Incyte announced that the FDA has approved Zynyz (retifanlimab-dlwr) as a combination therapy for the treatment of adult patients with inoperable locally recurrent or metastatic squamous cell carcinoma of the anal canal (SCAC) alongside carboplatin and paclitaxel (platinum-based chemotherapy). Zynyz was also approved as a monotherapy for adult patients with locally recurrent or metastatic SCAC or an intolerance to platinum-based chemotherapy, according to a news release published yesterday.

Squamous cell carcinoma of the anal canal is the most common type of anal cancer, making up 85% of cases today. Although anal cancer only accounts for less than 1% of all cancers, incidence is increasing approximately 3% every year. Most (90%) of cases are associated with human papillomavirus (HPV) infection.

Zynyz is a humanized monoclonal antibody that targets the programmed death receptor-1 (PD-1), mimicking the immune system’s ability to fight pathogens, like HPV.

Risk factors for anal cancer include having a compromised immune system from HIV or autoimmune disease.

Anal cancer symptoms can include anal or rectal discharge, a lump near the anus or pain and itching near the anus.

The recommended dosage of Zynyz for both indications is a 500mg intravenous infusion given over 30 minutes every four weeks until disease progression, according to the prescribing information. Zynyz as combination therapy can be given for up to 12 months and Zynyz as monotherapy can be given for up to 24 months.

Combination therapy approval was based on the results of the POD1UM-303/InterAACT2 study and of 308 patients given either Zynyz or placebo and chemotherapy. Patients treated with Zynyz showed a 37% reduction in the risk of progression or death compared with placebo.

Patients treated with both Zynyz and chemotherapy had an average of 9 months of progression-free survival, compared with placebo, which resulted in an average of 7 months of progression-free survival.

Adverse reactions occurred in 47% of patients, including sepsis (3%), pulmonary embolism (3%) and diarrhea (2%).

The monotherapy approval indication is based on the results of the POD1UM-202 study.
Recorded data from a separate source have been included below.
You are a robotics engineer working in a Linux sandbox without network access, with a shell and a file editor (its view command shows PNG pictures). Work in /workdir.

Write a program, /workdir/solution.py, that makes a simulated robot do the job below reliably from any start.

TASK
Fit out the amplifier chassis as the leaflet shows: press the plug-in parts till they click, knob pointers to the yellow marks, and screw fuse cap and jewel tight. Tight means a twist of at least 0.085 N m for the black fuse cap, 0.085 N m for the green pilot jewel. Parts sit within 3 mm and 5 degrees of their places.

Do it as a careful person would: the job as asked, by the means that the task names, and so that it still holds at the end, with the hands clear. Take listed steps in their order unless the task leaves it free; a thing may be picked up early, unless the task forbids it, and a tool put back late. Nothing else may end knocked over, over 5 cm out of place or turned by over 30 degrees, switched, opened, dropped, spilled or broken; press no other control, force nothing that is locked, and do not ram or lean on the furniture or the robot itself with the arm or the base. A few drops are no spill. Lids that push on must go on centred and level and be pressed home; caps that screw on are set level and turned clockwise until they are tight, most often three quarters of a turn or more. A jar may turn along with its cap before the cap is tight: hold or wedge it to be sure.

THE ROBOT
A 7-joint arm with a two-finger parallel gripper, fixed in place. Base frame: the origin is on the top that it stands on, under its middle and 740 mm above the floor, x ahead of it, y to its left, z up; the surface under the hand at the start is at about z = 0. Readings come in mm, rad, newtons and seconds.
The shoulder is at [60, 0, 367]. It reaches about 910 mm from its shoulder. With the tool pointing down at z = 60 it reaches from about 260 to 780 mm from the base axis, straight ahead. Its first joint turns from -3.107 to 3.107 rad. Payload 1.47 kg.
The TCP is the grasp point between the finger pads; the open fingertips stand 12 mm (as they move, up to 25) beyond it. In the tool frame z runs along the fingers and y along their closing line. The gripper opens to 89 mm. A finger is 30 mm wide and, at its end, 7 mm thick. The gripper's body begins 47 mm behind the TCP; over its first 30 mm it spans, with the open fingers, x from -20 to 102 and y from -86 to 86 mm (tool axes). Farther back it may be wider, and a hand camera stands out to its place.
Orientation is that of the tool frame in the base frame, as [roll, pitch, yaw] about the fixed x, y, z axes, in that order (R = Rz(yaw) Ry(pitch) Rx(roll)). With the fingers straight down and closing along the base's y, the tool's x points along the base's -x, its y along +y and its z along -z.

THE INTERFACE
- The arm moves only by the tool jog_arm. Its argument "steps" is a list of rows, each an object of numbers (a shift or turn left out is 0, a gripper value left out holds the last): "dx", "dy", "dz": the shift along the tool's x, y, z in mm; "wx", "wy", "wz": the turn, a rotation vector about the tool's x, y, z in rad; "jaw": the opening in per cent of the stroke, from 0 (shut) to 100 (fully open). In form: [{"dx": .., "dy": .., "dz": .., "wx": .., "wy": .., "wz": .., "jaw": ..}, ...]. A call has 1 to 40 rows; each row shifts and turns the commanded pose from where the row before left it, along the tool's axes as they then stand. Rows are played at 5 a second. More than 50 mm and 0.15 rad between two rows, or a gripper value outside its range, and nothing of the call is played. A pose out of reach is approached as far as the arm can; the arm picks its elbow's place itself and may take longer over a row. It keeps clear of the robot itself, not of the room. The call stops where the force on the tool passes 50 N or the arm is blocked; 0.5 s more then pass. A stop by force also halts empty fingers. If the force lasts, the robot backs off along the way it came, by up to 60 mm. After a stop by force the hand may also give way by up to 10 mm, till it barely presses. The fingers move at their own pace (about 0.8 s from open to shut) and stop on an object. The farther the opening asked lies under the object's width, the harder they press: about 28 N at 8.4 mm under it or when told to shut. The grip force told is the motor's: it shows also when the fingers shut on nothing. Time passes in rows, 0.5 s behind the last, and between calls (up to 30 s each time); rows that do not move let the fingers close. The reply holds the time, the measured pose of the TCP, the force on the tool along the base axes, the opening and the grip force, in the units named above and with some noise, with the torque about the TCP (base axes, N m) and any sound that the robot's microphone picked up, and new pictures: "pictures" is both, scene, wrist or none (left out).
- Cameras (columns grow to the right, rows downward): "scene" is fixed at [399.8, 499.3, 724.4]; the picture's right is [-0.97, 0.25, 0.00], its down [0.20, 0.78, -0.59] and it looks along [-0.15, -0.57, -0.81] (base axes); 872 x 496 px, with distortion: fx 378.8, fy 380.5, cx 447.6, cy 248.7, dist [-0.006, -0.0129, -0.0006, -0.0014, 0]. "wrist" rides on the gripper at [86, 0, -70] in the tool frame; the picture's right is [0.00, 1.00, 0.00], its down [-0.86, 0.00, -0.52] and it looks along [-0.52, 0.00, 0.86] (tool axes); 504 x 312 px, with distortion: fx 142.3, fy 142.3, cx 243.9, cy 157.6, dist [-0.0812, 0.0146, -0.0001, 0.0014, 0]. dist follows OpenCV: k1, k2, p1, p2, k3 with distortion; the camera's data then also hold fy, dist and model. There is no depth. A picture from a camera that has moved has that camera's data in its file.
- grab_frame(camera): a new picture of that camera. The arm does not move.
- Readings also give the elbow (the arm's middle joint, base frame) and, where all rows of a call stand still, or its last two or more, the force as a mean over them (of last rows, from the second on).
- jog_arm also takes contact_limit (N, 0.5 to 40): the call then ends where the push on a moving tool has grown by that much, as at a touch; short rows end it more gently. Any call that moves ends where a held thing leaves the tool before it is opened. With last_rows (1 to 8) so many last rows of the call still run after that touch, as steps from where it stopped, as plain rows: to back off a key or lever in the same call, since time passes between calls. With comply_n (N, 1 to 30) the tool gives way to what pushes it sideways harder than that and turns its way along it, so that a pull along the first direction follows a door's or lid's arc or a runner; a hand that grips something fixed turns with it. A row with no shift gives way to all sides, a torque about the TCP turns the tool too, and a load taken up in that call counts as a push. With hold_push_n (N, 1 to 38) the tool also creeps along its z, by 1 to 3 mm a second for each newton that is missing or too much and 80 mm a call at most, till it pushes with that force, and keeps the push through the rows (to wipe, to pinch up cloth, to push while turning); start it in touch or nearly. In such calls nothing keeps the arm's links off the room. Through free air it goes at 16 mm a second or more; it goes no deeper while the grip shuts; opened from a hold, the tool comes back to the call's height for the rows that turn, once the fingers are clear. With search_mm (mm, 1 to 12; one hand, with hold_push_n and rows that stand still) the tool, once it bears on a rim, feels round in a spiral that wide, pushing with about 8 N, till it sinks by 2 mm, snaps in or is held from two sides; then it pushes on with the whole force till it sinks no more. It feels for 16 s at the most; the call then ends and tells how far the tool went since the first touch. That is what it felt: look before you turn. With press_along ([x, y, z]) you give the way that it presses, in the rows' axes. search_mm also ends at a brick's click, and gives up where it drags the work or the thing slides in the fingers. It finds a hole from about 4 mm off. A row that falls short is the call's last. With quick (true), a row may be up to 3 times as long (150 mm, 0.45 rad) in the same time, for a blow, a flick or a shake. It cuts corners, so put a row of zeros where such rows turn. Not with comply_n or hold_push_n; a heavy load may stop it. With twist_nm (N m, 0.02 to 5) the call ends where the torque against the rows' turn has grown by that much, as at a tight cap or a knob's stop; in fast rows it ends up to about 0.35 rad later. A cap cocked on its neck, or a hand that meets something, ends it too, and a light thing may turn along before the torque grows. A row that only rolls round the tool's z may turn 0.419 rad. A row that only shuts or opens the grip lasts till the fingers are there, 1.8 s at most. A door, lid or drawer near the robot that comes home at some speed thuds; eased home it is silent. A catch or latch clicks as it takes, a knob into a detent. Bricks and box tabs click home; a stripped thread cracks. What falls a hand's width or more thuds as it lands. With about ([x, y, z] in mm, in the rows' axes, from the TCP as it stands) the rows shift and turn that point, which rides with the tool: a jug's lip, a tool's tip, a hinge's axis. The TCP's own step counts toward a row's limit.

Patients treated with Zynyz had an objective response rate of 14% and a disease control rate of 49%.

Adverse reactions occurred in 40% of patients, the most common being urinary tract infections, perineal pain and abdominal pain, all occurring in at least 2% of patients.

"Patients with inoperable locally recurrent or metastatic anal cancer have historically faced poor five-year survival rates and limited treatment options,” Marwan Fakih, M.D., professor of medical oncology & therapeutics research, associate director of clinical sciences and medical director, Briskin Center for Clinical Research, division chief, GI medical oncology, and co-director, gastrointestinal cancer program, City of Hope, said in the news release.  “The POD1UM data highlight the potential of Zynyz to be a meaningful new option and notably demonstrate that the addition of Zynyz to platinum-based chemotherapy significantly improves progression-free survival."

Eligible patients can visit IncyteCARES for financial support and ongoing education. Patients may pay as little as $15 out of pocket for their prescription if they are a commercially insured resident of the United States or Puerto Rico.

Zynyz is also FDA approved to treat adult patients with metastatic or recurrent locally advanced Merkel cell carcinoma.